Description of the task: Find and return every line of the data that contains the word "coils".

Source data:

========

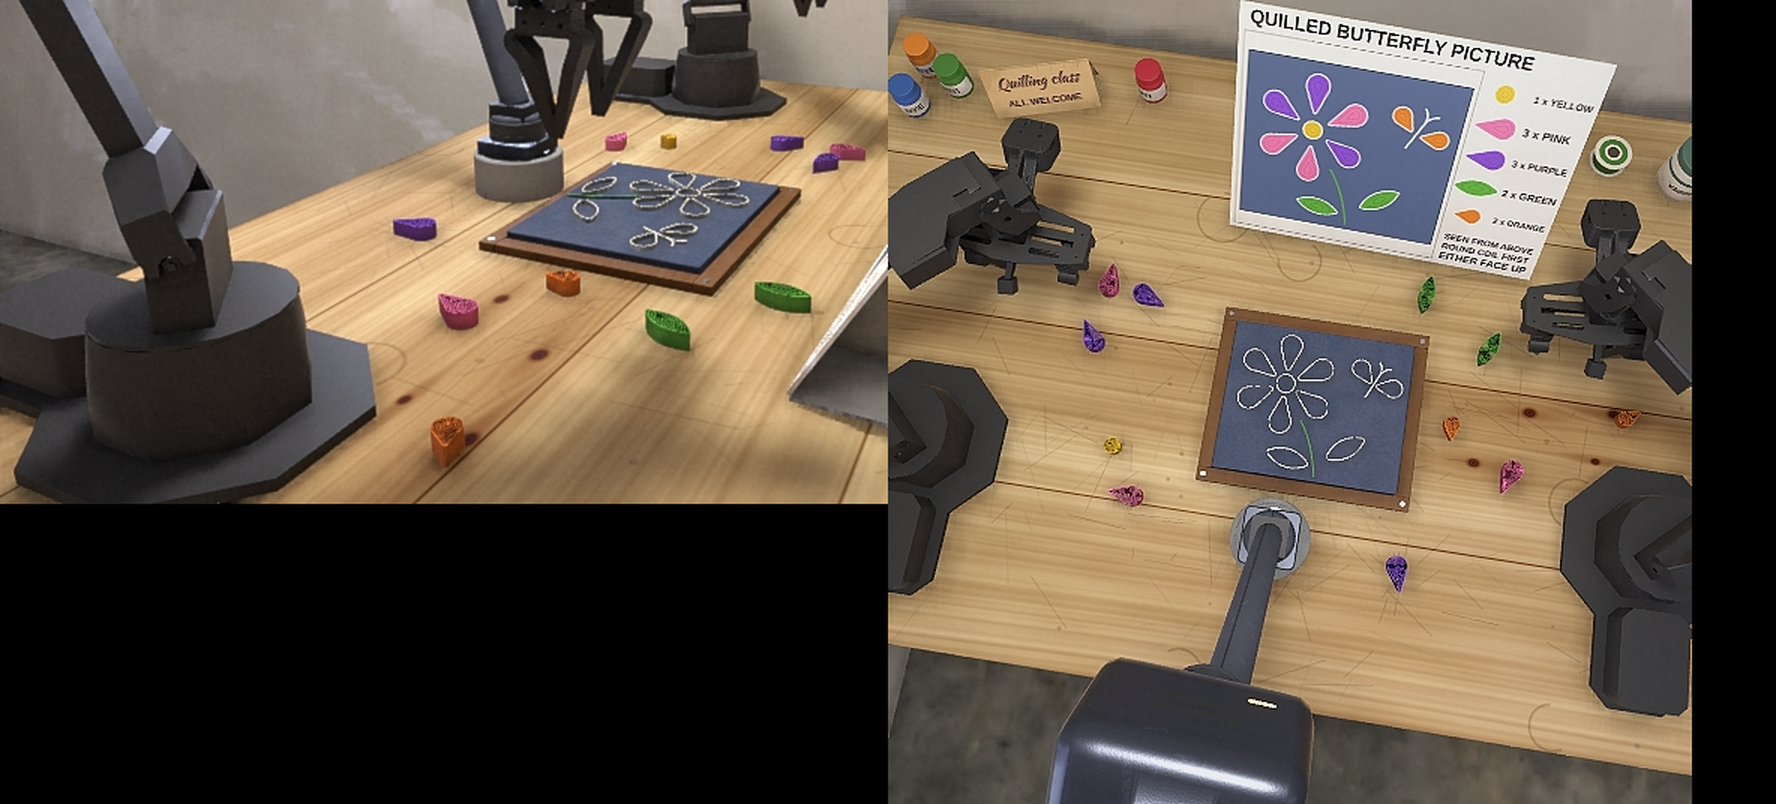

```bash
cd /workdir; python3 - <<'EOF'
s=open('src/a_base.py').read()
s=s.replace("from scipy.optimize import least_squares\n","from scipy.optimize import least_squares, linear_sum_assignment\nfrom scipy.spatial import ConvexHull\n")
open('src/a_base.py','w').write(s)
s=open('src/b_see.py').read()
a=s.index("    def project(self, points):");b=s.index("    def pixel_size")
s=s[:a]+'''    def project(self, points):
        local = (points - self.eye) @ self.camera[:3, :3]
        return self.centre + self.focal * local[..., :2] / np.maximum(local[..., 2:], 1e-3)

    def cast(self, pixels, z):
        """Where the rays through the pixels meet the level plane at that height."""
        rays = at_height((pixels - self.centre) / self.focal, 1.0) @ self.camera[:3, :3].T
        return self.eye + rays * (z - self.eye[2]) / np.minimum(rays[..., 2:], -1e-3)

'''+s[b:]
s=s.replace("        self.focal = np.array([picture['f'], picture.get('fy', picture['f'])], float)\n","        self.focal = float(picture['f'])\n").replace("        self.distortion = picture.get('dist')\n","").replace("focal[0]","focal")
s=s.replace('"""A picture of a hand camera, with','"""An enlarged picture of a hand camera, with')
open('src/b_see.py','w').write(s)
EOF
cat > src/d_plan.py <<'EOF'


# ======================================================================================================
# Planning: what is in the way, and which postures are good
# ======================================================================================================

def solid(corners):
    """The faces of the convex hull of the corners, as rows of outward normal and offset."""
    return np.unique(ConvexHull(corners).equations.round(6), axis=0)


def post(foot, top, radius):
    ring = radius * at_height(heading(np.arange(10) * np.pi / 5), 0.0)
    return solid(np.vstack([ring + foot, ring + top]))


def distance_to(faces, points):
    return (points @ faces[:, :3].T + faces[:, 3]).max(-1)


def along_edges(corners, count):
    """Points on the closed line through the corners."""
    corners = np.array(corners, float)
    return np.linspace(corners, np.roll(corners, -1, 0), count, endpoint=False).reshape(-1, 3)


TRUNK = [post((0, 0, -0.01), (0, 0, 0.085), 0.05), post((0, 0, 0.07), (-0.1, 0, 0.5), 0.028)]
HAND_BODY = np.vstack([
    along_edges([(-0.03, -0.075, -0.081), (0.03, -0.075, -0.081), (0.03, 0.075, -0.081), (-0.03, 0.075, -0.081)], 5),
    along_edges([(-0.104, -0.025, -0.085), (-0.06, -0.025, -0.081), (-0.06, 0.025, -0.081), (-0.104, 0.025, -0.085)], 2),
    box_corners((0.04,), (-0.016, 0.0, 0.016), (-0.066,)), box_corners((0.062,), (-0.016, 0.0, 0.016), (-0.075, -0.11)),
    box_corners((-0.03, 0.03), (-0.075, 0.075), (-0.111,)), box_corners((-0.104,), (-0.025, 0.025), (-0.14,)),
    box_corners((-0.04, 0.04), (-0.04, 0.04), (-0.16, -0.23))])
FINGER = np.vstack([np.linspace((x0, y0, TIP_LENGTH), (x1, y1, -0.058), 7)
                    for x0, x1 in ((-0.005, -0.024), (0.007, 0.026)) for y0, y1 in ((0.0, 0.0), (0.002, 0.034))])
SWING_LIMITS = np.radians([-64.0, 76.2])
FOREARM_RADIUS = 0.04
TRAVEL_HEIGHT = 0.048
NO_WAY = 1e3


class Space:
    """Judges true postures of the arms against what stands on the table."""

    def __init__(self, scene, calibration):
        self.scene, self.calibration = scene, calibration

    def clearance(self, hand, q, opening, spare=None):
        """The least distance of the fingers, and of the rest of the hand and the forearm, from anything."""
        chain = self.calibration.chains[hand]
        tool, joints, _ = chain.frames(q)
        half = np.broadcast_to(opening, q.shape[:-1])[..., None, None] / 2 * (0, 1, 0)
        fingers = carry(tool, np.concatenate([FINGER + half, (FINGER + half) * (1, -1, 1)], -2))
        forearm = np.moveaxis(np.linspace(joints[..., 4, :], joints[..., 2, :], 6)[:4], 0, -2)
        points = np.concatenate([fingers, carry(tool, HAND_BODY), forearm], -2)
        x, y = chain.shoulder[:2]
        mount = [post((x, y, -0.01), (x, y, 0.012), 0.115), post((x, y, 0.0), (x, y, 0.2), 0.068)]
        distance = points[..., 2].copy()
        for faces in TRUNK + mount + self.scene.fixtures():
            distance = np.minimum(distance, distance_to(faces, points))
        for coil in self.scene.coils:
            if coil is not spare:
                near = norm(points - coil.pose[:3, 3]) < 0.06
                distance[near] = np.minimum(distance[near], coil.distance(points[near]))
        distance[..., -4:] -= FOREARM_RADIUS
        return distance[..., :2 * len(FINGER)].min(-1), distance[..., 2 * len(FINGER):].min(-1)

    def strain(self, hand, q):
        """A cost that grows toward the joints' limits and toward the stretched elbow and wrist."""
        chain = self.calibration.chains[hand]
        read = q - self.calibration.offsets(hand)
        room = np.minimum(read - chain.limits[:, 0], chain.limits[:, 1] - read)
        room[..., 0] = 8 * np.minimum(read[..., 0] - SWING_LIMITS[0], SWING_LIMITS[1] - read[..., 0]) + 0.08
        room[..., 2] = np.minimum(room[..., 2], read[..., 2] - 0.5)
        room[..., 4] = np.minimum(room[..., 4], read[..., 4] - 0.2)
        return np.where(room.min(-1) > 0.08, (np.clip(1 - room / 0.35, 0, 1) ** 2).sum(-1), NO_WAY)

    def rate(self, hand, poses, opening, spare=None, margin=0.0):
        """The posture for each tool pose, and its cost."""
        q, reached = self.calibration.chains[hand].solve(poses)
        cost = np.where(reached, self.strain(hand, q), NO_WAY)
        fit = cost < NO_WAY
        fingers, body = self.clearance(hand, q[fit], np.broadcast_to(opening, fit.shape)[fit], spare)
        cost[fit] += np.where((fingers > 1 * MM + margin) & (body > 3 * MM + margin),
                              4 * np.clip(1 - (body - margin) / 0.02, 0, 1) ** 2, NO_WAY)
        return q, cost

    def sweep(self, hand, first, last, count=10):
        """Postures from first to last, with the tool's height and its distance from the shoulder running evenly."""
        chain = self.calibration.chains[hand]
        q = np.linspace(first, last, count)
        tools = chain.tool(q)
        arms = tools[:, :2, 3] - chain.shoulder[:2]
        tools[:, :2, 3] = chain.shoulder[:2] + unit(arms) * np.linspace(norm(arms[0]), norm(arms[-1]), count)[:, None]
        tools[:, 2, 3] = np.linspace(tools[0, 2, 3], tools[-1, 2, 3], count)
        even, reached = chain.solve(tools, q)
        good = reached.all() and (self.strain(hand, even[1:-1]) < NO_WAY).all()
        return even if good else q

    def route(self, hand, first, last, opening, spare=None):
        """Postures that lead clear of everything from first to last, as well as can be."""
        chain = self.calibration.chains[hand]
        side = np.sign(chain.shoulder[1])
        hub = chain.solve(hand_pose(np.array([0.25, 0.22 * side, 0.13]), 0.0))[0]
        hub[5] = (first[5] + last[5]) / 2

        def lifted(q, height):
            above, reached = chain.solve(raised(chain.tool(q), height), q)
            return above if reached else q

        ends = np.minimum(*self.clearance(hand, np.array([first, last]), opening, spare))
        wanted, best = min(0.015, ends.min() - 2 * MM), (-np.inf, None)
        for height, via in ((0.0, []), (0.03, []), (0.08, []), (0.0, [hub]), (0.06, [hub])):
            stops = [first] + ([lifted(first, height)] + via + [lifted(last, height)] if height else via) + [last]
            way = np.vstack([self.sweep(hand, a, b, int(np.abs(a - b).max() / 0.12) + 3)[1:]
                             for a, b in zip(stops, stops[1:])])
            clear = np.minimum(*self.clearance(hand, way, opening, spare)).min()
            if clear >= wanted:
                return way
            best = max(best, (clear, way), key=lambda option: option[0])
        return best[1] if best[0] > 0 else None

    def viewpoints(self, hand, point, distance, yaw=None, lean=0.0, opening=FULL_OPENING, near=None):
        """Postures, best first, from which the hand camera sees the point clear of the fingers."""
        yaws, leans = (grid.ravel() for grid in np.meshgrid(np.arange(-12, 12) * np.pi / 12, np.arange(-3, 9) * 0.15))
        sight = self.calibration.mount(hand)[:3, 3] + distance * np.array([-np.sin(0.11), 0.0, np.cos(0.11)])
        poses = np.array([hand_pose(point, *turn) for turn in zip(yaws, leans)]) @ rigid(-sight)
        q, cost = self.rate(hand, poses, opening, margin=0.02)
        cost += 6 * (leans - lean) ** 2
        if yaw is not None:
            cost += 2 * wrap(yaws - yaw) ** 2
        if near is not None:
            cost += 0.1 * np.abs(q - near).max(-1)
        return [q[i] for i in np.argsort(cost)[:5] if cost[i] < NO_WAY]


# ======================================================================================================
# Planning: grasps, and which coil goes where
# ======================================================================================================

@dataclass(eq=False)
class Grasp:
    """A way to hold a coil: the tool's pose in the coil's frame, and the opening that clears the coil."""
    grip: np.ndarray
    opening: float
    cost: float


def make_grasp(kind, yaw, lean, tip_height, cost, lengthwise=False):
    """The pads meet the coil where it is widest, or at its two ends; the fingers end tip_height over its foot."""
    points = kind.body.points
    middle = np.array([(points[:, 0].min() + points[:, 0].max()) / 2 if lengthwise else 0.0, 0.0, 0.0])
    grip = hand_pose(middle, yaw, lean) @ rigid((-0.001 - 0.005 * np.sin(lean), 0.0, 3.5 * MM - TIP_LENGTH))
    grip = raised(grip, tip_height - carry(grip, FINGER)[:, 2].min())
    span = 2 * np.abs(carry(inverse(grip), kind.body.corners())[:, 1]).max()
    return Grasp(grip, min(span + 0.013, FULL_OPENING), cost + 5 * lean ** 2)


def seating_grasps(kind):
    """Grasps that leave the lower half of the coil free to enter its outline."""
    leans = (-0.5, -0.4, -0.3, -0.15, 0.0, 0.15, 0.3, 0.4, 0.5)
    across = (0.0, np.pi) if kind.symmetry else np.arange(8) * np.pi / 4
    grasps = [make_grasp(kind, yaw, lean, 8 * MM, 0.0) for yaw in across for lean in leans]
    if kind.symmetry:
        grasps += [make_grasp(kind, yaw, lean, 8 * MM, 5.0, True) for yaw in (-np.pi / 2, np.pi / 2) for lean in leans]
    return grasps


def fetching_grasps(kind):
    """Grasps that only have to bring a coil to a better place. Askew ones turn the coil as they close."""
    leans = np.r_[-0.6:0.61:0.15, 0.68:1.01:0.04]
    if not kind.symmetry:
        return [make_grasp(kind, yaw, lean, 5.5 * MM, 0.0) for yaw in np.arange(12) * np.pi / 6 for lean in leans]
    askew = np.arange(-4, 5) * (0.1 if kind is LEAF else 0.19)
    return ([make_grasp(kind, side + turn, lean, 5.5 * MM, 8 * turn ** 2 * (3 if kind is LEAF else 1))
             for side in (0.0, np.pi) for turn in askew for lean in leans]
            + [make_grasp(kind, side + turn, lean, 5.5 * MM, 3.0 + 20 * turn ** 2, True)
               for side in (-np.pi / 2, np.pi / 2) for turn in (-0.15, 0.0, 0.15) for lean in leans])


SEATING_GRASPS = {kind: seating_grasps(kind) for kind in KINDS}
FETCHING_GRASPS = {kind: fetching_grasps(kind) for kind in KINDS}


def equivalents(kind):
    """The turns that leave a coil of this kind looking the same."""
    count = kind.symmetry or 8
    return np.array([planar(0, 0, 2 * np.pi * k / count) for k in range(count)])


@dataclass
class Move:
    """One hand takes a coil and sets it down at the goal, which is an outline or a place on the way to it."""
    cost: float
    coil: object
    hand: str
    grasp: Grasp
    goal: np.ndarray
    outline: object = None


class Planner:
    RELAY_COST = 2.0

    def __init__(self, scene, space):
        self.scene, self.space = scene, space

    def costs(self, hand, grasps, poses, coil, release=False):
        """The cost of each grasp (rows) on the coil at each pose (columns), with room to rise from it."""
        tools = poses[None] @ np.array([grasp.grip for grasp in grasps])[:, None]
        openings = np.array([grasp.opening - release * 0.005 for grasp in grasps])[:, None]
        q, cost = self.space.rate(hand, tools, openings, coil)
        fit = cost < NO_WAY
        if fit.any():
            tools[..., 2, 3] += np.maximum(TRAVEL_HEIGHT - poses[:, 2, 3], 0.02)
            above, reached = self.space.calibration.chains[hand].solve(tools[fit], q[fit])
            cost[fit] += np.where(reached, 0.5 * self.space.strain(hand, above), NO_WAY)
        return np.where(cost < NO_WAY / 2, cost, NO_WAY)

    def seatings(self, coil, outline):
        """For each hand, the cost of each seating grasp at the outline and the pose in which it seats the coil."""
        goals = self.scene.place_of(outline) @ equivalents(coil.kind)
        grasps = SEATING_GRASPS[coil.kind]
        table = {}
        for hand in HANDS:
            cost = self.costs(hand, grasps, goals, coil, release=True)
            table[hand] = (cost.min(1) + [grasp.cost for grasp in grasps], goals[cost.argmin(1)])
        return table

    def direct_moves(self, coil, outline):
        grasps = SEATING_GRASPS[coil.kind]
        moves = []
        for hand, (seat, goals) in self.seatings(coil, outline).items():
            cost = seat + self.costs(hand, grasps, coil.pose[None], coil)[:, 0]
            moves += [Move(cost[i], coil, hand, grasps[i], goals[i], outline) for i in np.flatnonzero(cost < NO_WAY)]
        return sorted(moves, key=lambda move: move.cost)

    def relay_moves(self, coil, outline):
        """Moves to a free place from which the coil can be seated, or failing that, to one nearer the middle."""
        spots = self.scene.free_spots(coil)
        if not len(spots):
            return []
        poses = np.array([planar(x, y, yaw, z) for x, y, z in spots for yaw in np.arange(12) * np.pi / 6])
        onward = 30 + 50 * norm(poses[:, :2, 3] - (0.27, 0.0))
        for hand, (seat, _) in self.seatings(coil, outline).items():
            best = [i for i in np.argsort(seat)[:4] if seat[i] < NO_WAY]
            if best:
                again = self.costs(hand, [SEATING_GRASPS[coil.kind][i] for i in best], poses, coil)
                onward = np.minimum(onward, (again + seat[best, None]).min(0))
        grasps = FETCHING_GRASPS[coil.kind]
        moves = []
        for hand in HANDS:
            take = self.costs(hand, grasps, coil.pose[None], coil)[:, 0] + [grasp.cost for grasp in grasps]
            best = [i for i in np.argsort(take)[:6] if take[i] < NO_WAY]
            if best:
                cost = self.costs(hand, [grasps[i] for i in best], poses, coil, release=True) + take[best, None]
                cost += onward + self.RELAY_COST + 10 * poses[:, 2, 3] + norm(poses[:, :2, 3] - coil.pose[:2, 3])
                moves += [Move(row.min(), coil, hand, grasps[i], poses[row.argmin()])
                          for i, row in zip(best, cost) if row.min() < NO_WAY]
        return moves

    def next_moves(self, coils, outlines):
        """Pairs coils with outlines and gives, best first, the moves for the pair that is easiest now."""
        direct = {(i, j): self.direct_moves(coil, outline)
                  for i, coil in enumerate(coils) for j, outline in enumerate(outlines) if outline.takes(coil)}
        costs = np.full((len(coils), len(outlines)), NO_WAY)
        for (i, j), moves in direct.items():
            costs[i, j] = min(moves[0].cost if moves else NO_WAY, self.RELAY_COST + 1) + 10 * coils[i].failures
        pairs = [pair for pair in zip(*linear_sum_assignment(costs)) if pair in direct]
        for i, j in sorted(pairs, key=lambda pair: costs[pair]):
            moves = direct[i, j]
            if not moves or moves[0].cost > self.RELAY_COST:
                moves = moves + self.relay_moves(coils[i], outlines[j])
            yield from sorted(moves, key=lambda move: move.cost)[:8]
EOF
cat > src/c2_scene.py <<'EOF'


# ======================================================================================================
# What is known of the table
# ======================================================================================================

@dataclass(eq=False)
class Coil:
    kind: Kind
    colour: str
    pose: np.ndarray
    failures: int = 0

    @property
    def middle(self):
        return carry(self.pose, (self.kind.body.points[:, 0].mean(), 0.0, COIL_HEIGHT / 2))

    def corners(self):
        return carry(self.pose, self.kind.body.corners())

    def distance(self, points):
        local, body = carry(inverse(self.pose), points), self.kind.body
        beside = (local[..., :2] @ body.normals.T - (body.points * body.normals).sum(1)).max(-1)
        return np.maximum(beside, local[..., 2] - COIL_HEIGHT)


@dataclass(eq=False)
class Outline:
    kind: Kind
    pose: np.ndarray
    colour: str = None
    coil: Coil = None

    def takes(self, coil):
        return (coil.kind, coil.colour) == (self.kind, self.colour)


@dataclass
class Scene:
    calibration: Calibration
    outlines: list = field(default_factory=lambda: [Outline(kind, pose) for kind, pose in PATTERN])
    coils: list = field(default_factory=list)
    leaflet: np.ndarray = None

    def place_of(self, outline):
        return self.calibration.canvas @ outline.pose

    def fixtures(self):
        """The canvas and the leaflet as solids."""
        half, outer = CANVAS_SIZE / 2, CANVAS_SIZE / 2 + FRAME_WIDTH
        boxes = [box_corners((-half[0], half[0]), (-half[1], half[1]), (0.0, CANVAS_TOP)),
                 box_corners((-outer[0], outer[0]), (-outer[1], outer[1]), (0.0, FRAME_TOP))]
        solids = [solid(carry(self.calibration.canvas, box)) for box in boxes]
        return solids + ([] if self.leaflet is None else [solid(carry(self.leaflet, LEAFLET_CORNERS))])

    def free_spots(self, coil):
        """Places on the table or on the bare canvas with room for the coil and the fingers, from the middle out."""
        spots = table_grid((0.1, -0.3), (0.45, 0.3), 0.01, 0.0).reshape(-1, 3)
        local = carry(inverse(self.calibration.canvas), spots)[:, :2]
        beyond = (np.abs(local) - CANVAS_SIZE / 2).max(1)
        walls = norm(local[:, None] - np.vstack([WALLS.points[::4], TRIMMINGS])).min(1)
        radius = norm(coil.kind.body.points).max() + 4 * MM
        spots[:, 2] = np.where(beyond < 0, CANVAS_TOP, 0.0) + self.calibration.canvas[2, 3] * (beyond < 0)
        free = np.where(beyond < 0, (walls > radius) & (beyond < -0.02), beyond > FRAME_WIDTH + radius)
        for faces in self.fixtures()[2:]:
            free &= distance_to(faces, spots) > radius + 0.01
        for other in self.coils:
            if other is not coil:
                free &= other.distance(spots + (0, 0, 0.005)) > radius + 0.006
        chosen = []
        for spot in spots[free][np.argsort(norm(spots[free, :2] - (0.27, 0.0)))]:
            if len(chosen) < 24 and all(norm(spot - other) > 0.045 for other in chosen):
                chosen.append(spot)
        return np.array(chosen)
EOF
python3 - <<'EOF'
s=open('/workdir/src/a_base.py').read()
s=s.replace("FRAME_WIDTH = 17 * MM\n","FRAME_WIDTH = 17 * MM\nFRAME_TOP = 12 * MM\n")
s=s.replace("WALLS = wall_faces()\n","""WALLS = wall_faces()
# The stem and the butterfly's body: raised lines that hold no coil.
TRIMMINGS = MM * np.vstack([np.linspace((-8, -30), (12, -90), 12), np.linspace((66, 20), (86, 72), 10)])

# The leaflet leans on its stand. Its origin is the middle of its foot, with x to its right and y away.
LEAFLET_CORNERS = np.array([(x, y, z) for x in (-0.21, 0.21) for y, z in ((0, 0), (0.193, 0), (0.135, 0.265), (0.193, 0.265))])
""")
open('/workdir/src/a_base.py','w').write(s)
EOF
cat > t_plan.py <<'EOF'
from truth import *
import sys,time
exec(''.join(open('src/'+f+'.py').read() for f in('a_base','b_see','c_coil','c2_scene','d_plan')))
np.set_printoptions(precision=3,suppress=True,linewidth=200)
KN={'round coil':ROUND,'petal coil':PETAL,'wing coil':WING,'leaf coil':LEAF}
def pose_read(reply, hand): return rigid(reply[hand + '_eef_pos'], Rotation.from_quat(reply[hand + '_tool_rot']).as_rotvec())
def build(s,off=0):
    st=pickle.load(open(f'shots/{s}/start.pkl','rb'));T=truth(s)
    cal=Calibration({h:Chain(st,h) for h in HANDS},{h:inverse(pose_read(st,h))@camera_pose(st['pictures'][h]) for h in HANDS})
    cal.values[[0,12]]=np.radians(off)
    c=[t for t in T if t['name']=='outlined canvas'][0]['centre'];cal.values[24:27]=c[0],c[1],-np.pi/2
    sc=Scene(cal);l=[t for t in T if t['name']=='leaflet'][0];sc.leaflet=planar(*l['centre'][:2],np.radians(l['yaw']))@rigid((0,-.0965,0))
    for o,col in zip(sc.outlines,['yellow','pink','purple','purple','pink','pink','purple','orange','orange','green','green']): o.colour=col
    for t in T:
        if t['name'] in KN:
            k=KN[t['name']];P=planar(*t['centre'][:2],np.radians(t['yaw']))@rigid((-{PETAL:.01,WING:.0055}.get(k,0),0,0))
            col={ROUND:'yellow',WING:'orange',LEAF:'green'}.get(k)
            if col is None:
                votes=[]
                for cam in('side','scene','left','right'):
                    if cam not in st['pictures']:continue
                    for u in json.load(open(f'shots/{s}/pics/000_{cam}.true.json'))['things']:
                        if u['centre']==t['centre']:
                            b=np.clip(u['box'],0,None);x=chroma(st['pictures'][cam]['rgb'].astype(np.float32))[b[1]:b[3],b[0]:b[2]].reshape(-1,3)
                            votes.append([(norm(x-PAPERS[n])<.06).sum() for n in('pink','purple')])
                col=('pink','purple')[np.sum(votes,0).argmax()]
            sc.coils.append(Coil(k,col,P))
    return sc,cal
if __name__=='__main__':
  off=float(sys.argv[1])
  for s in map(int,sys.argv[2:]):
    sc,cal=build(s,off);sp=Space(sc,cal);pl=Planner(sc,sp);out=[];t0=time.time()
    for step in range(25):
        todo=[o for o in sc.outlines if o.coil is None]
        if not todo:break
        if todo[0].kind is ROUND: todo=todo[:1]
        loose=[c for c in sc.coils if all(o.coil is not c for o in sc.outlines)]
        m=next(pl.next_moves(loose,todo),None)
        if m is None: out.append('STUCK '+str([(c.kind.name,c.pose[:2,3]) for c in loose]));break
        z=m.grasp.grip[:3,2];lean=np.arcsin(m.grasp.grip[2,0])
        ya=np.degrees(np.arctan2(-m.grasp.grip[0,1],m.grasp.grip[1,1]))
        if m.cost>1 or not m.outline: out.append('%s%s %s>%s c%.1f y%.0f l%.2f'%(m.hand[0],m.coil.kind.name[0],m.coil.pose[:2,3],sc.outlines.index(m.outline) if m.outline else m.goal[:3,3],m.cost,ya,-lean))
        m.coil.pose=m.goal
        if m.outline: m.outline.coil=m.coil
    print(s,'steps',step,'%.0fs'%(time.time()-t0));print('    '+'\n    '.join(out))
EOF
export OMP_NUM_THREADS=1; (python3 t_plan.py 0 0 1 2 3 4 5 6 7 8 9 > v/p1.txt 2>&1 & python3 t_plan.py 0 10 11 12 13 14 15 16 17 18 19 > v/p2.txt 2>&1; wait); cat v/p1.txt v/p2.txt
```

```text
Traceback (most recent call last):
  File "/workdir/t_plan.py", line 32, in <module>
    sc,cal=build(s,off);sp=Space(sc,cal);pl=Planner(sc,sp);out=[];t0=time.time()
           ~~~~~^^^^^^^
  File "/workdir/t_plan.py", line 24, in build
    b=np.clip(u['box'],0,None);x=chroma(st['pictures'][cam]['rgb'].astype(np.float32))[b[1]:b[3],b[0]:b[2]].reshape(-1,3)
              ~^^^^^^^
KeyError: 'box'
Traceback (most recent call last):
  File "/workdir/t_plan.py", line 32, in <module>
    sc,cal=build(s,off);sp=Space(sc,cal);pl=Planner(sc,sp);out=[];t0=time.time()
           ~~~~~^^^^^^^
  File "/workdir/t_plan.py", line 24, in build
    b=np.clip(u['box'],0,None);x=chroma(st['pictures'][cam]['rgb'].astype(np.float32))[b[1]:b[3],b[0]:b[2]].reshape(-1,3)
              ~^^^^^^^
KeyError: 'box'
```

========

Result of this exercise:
        for coil in self.scene.coils:
    def next_moves(self, coils, outlines):
        """Pairs coils with outlines and gives, best first, the moves for the pair that is easiest now."""
                  for i, coil in enumerate(coils) for j, outline in enumerate(outlines) if outline.takes(coil)}
        costs = np.full((len(coils), len(outlines)), NO_WAY)
            costs[i, j] = min(moves[0].cost if moves else NO_WAY, self.RELAY_COST + 1) + 10 * coils[i].failures
                moves = moves + self.relay_moves(coils[i], outlines[j])
    coils: list = field(default_factory=list)
        for other in self.coils:
            sc.coils.append(Coil(k,col,P))
        loose=[c for c in sc.coils if all(o.coil is not c for o in sc.outlines)]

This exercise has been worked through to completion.